Daily hidrometric and stable isotope database at Quebrada Grande rainforest catchment, Costa Rica

There is still limited understanding of how waters mix, where waters come from and for how long they reside in tropical catchments. In this study, we used a tracer-aided model (TAM) and a gamma convolution integral model (GM) to assess runoff generation, mixing processes, water ages and transit times (TT) in the pristine humid tropical rainforest Quebrada Grande catchment in central Costa Rica. Models are based on a four-year data record (2016 to 2019) of continuous hydrometric and stable isotope observations. Both models agreed on a young water component of fewer than 95 days in age for 75% of the study period. The streamflow water ages ranged from around two months for wetter years (2017) and up to 9.5 months for drier (2019) years with a better agreement between the GM estimated TTs and TAM water ages for younger waters. Such short TTs and water ages result from high annual rainfall volumes even during drier years with 4,300 mm of annual precipitation (2019) indicating consistent quick near-surface runoff generation with limited mixing of waters and a supra-regional groundwater flow of likely unmeasured older waters. The TAM in addition to the GM allowed simulating streamflow (KGE > 0.78), suggesting an average groundwater contribution of less than 40% to streamflow. The model parameter uncertainty was constrained in calibration using stable water isotopes (δ2H), justifying the higher TAM model parameterization. We conclude that the multi-model analysis provided consistent water age estimates of a young water dominated catchment. This study represents an outlier compared to the globally predominant old water paradox, exhibiting a tropical rainforest catchment with higher new water fractions than older water.
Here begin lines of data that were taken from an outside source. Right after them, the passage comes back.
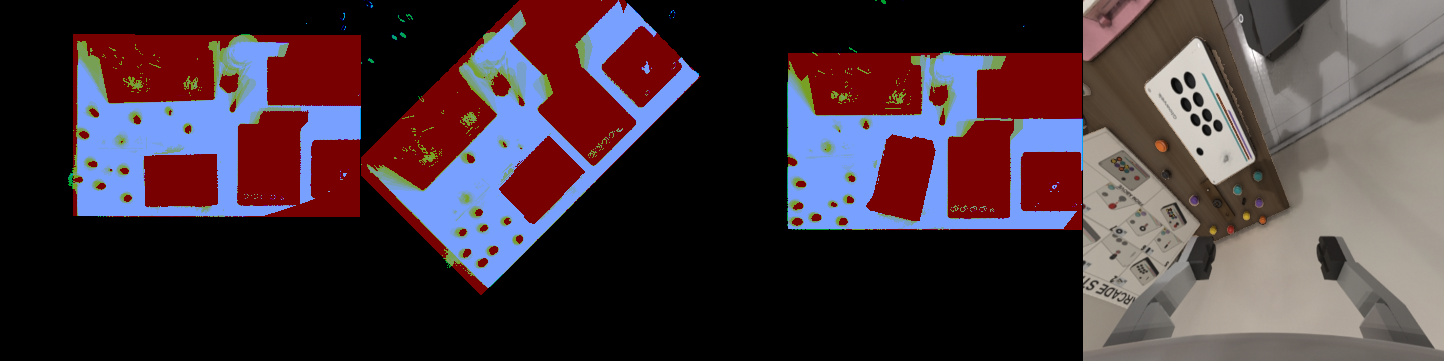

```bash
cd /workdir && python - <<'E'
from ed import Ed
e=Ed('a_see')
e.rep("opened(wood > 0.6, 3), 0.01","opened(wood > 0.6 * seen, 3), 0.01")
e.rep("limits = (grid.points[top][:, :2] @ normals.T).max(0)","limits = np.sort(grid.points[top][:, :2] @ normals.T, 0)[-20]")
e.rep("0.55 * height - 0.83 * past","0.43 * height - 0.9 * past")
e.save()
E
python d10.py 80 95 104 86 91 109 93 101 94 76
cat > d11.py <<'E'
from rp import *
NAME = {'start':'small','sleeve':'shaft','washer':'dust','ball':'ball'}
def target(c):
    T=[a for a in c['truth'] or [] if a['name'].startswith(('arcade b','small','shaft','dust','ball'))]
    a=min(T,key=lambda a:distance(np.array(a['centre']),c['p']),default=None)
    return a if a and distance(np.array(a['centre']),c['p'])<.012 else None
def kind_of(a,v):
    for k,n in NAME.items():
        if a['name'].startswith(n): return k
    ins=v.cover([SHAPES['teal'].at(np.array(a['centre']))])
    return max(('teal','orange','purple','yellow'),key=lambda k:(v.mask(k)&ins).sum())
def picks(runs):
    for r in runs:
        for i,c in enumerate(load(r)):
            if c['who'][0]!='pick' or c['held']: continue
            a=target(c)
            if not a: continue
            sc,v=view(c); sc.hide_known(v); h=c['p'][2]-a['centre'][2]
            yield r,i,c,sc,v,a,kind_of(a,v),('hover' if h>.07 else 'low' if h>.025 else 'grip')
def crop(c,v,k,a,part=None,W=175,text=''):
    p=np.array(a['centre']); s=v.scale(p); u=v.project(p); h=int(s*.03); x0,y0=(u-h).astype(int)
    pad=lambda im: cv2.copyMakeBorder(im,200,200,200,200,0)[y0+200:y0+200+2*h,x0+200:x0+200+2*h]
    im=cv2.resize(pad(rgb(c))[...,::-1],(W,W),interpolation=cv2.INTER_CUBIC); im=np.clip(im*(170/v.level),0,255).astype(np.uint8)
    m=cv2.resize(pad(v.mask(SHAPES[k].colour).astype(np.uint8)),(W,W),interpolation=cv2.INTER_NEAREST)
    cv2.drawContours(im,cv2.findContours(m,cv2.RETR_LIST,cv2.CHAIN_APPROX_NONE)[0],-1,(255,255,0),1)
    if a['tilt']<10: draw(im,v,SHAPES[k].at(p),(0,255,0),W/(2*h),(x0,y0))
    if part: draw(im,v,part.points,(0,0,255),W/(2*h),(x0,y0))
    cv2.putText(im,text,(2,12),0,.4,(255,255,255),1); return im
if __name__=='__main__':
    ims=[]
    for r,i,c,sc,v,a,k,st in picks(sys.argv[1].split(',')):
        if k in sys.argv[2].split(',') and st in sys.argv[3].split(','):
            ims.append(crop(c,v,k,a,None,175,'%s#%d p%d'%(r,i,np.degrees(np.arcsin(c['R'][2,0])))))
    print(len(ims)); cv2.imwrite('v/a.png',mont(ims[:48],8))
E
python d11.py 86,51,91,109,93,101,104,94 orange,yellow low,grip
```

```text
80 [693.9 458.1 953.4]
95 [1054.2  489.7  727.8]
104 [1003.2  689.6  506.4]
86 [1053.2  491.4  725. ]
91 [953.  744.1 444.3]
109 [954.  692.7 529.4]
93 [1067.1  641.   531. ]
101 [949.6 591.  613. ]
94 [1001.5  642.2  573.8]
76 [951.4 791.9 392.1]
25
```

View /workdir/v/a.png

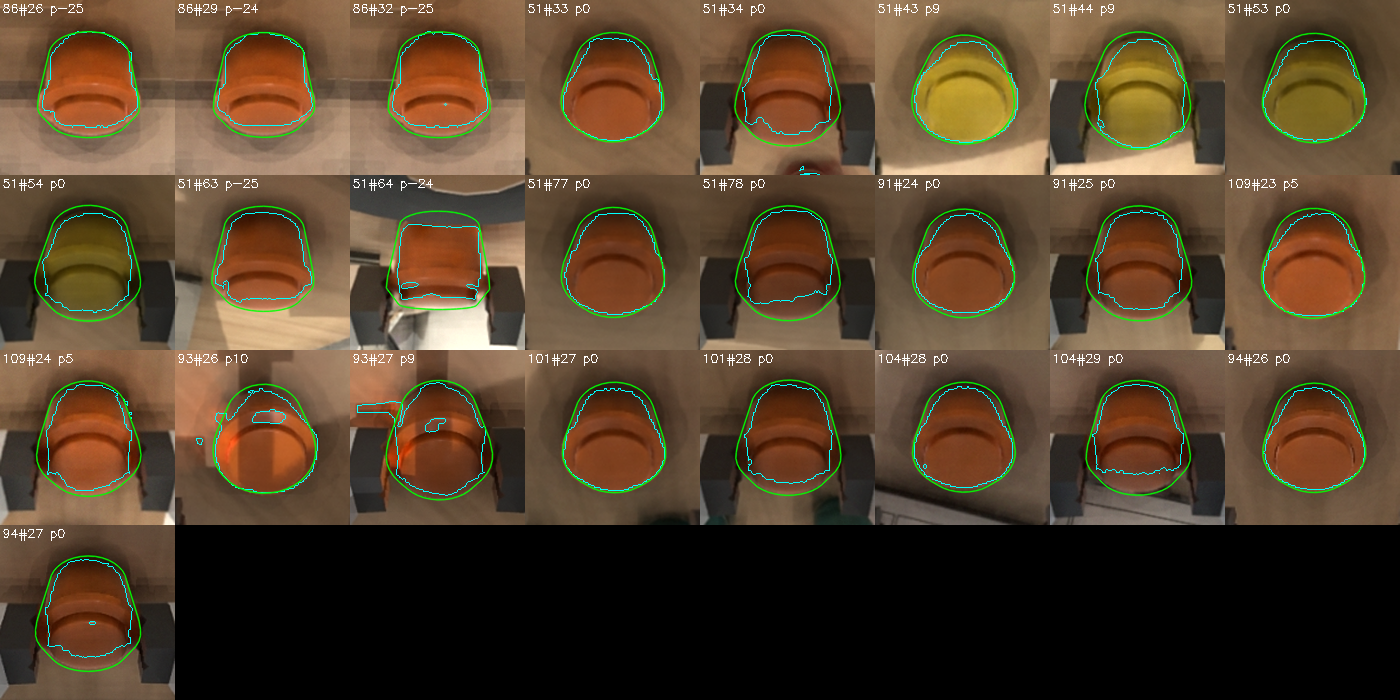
目前学界对热带流域内水体的混合机制、补给来源以及驻留时长的认知仍较为有限。本研究采用示踪辅助模型（tracer-aided model, TAM）与伽马卷积积分模型（gamma convolution integral model, GM），对哥斯达黎加中部原始湿润热带雨林流域Quebrada Grande的产流过程、水体混合机制、水体年龄及滞留时间（transit times, TT）开展评估。上述模型基于2016至2019年共四年的连续水文观测与稳定同位素监测数据构建。两种模型均得出：在研究周期的75%时段内，流域水体以年龄小于95天的年轻水体为主。径流水体年龄的范围在2个月左右（湿润年份2017年）至9.5个月（干旱年份2019年）之间；其中，针对年轻水体，伽马卷积积分模型估算的滞留时间与示踪辅助模型估算的水体年龄吻合度更高。即便在2019年这类年降水量达4300毫米的干旱年份，流域年降雨量仍处于较高水平，这也是导致水体滞留时间与年龄普遍偏短的原因：这表明流域始终以快速近地表产流为主，水体混合程度有限，且存在未被观测的超区域地下径流（携带年龄更老的水体）。示踪辅助模型与伽马卷积积分模型均能较好模拟径流过程（克林-古普塔效率系数Kling-Gupta Efficiency, KGE>0.78），其结果显示地下水对径流的平均贡献率不足40%。本次校准过程中，研究通过氢稳定同位素δ²H数据约束了模型参数的不确定性，这也佐证了示踪辅助模型更高复杂度的参数化方案的合理性。本研究认为，本次多模型分析针对以年轻水体为主的流域得到了一致的水体年龄估算结果。与全球范围内普遍存在的"老水悖论"研究结论相比，本研究的案例属于特例：该热带雨林流域的新水占比高于老水占比。